Ten years ago, Democratic and Republican lawmakers devised elaborate plans to fix Social Security’s deteriorating finances. Democratic lawmakers have continued to work through this vision, but the GOP has not introduced a single comprehensive solvency bill since 2016.
How long will they wait?
The Social Security funds are running out. In recent years, it has collected less money from employees and employers than it distributes to 65 million recipients. By spending down its once-$3 trillion trust fund, it makes up for the difference.
The trust fund will run out and benefits will be reverted to payroll taxes. The benefit cut for everyone will be more than one-fifth if Congress doesn’t fix Social Security before then. There is no complexity in fixing Social Security.
Lawmakers can raise taxes just like in 1977. They can reduce benefits like in 1983. The program can also be reinvented as it did in 2005. Since the mid-1990s, when the solvency problem first emerged, all three of these options have been discussed. The 1977 playbook seems most comfortable for Democratic legislators.
In all of their comprehensive solvency bills, they raise or eliminate the maximum taxable wage base in order to target affluent workers. These are the wages that are subject to the payroll tax.
A few bills propose raising the payroll tax to 6.2%. Other bills promote taxing investment income. Democrats, however, disagree on whether most new revenue should go toward solvency reform or benefits enhancement.
However, the Republican party has painted itself into a corner. It insists on not raising taxes. Lawmakers also claim they won’t hurt current beneficiaries. With a self-funded program like Social Security, it can be difficult to protect both taxpayers and beneficiaries. Certain groups will be required to pay solvency costs.
It is just a matter of which ones. There have been three comprehensive solvency bills introduced by Republican senators and representatives between 2010 and 2016. They all introduced bills to eliminate long-term actuarial deficits.
Social Security would have been fixed by any of these bills.
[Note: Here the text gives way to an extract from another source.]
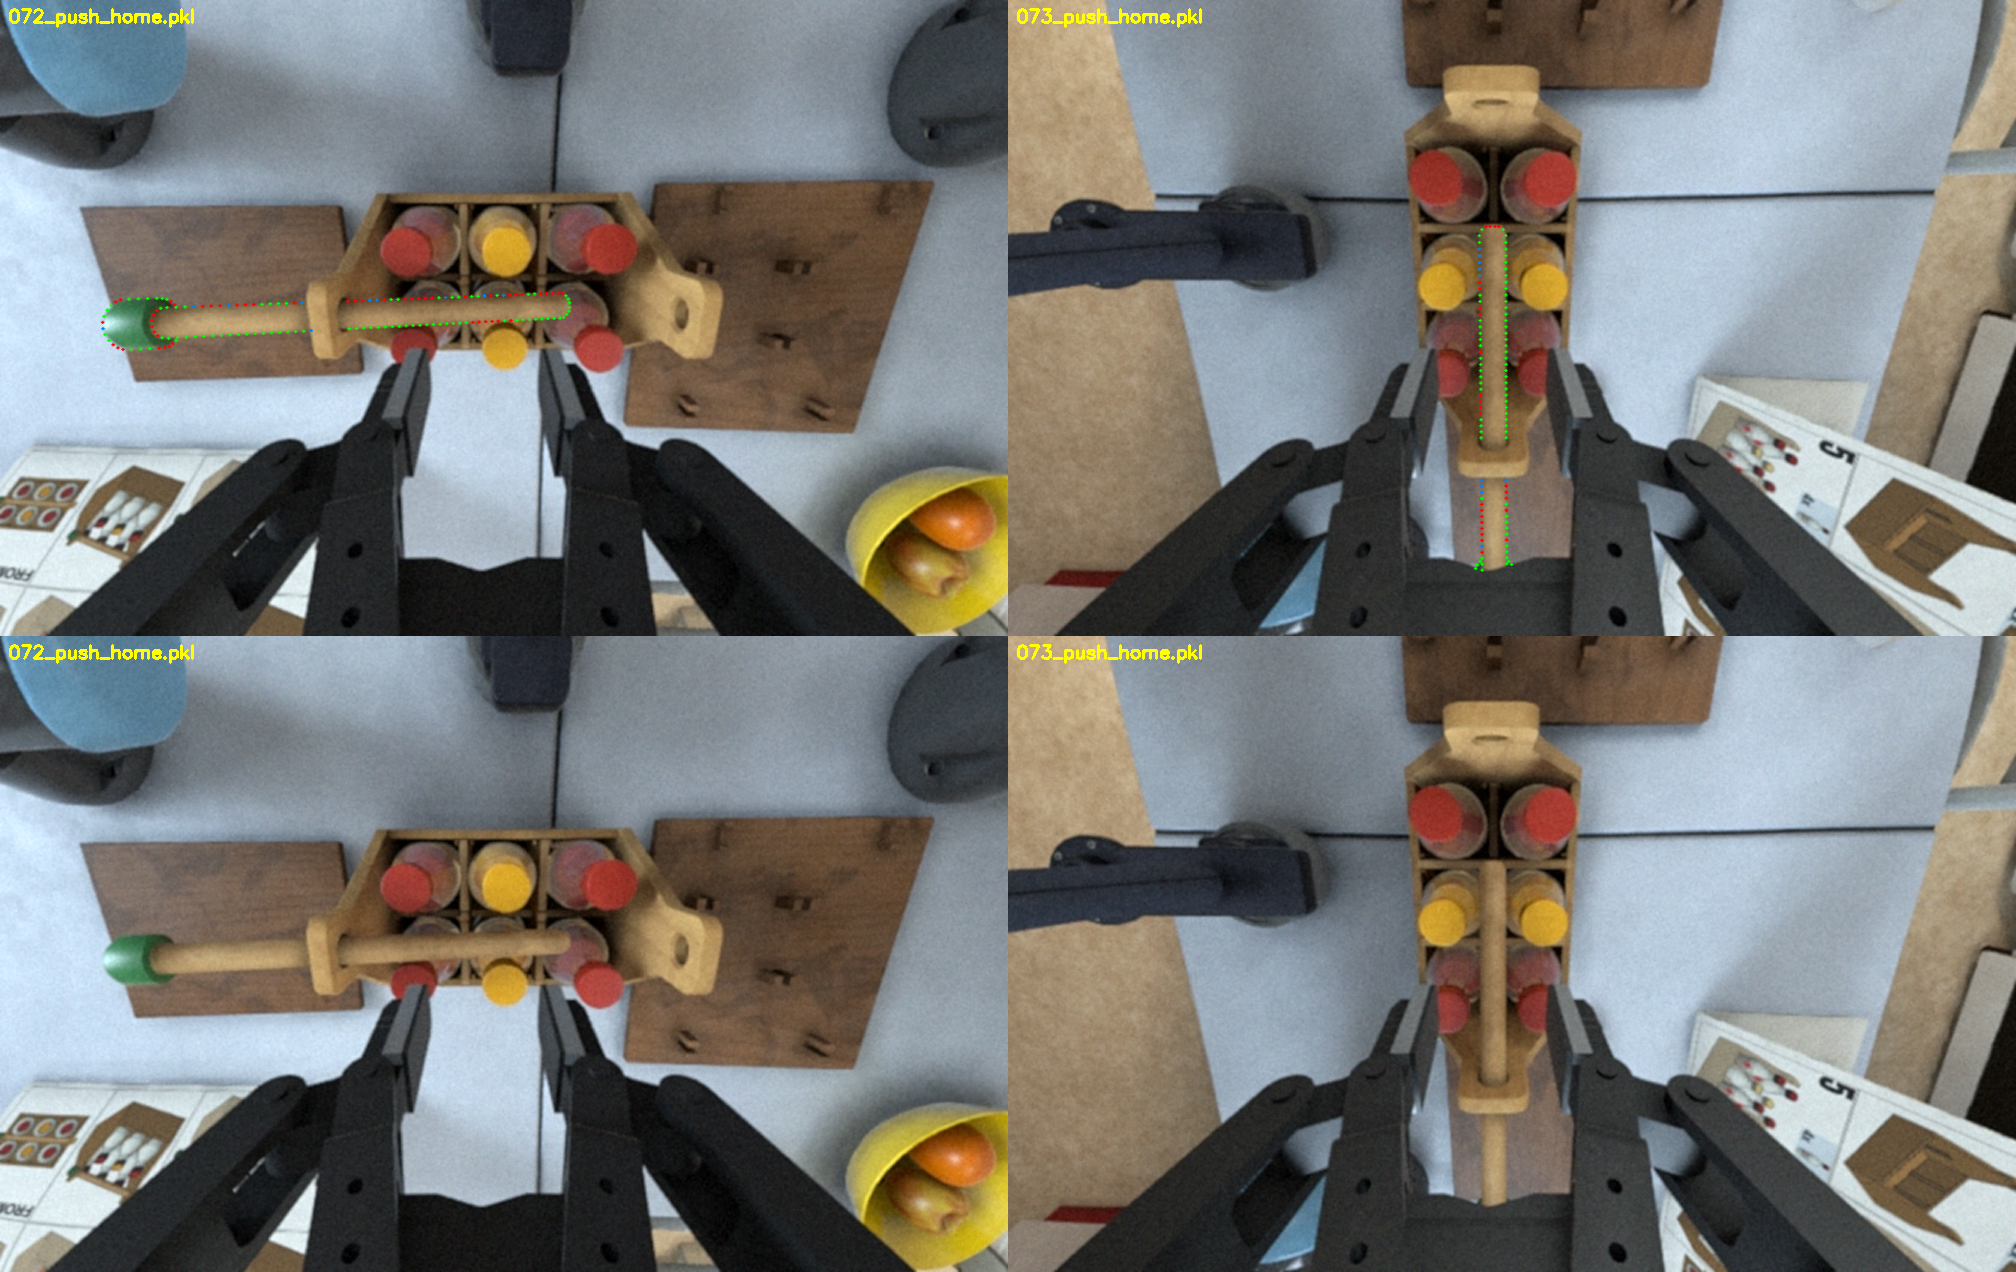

Revenues would have once again fully supported benefits. According to Market Watch, six Republican solvency bills failed to gain much support in Congress, as they only attracted eight cosponsors.
But the Democratic solvency bill was co-sponsored by 208 House Democrats in 2019. In the years since 2016, Republican leaders have failed to propose a single comprehensive solvency plan.
The reason for this is that five of the six sponsors are no longer in Congress (all except Lindsey Graham). There is a need for new volunteers to take up the mantle in the Republican caucus.
Second, it is becoming more difficult to achieve solvency by reducing benefits each year. The retirement age was raised from 65 to 67 in 1983 by Congress (effectively reducing benefits). This change was implemented gradually over four decades. Currently, there is an urgent need for revenue. And there’s not much time left for gradual change-less than a decade.
Thirdly, both Trump as a candidate and later as the president promised not to cut Social Security benefits. Having their leader oppose benefit-cutting bills made it difficult for Republican legislators to draft bills.
Fourth, the Republican Party is gradually realizing that it can’t restore solvency without increasing Social Security taxes. Reducing benefits is one way to restore solvency. However, benefit reductions alone won’t work politically. Sadly, Republicans are unable to acknowledge that taxes are necessary.
Republicans might have taken the pledge when they were first running for office. There’s no point in being the only candidate in a crowded primary who opposes tax hikes. However, governing is difficult.
Without raising taxes, you must cut benefits. Once 2034 arrives, and the trust fund empties, Social Security benefits will be automatically cut, and that will go across the board.
Difficult Choices ahead for Voters
A while ago, Republicans thought reinventing Social Security would solve their problems. They proposed that the current pay-as-you-go system be replaced with a system where workers’ contributions would be diverted into individual investment accounts.
The Republican-controlled Senate and the Republican-controlled House, however, refused to consider such a proposal when Bush made the proposal in 2005. The key challenge was how to finance traditional Social Security while diverting worker contributions into individual accounts.
On Capitol Hill, Democrats and Republicans have deep differences on how Social Security should be fixed. Public opinion polls indicate that Social Security is widely supported by citizens on both sides of the aisle.
The fact is that sensible solvency reforms are widely supported by Democrats and Republicans, workers and retirees, the poor and the wealthy. Among these reforms is gradual taxation as well as modest benefit reductions.
So, voters are aware of the hard decisions ahead. They should also insist that their representatives draft and co-sponsor realistic proposals to fix Social Security. Voters can weigh these plans and go for them, providing the foundation to fix Social Security now.